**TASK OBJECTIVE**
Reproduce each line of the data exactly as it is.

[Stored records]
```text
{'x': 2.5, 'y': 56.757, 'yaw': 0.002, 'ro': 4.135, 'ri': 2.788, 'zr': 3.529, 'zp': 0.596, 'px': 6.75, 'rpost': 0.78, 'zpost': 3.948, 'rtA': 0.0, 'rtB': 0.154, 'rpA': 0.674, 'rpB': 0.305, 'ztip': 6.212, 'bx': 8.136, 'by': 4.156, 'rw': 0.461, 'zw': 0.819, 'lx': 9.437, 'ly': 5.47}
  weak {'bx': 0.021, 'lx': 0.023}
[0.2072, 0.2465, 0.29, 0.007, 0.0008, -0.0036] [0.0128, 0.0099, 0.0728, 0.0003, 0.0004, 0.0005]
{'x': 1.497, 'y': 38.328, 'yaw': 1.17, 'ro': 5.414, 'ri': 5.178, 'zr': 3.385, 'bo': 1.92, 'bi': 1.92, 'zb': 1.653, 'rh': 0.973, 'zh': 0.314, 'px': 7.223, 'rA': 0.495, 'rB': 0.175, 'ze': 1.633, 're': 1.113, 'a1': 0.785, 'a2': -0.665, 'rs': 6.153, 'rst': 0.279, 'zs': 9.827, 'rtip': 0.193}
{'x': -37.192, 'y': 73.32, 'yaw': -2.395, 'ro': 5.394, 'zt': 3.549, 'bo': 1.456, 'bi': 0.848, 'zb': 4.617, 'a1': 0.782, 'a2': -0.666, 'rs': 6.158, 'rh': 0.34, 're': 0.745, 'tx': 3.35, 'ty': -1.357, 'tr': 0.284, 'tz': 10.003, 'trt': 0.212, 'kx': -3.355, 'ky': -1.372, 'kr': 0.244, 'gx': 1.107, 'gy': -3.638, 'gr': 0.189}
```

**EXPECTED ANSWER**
```text
{'x': 2.5, 'y': 56.757, 'yaw': 0.002, 'ro': 4.135, 'ri': 2.788, 'zr': 3.529, 'zp': 0.596, 'px': 6.75, 'rpost': 0.78, 'zpost': 3.948, 'rtA': 0.0, 'rtB': 0.154, 'rpA': 0.674, 'rpB': 0.305, 'ztip': 6.212, 'bx': 8.136, 'by': 4.156, 'rw': 0.461, 'zw': 0.819, 'lx': 9.437, 'ly': 5.47}
  weak {'bx': 0.021, 'lx': 0.023}
[0.2072, 0.2465, 0.29, 0.007, 0.0008, -0.0036] [0.0128, 0.0099, 0.0728, 0.0003, 0.0004, 0.0005]
{'x': 1.497, 'y': 38.328, 'yaw': 1.17, 'ro': 5.414, 'ri': 5.178, 'zr': 3.385, 'bo': 1.92, 'bi': 1.92, 'zb': 1.653, 'rh': 0.973, 'zh': 0.314, 'px': 7.223, 'rA': 0.495, 'rB': 0.175, 'ze': 1.633, 're': 1.113, 'a1': 0.785, 'a2': -0.665, 'rs': 6.153, 'rst': 0.279, 'zs': 9.827, 'rtip': 0.193}
{'x': -37.192, 'y': 73.32, 'yaw': -2.395, 'ro': 5.394, 'zt': 3.549, 'bo': 1.456, 'bi': 0.848, 'zb': 4.617, 'a1': 0.782, 'a2': -0.666, 'rs': 6.158, 'rh': 0.34, 're': 0.745, 'tx': 3.35, 'ty': -1.357, 'tr': 0.284, 'tz': 10.003, 'trt': 0.212, 'kx': -3.355, 'ky': -1.372, 'kr': 0.244, 'gx': 1.107, 'gy': -3.638, 'gr': 0.189}
```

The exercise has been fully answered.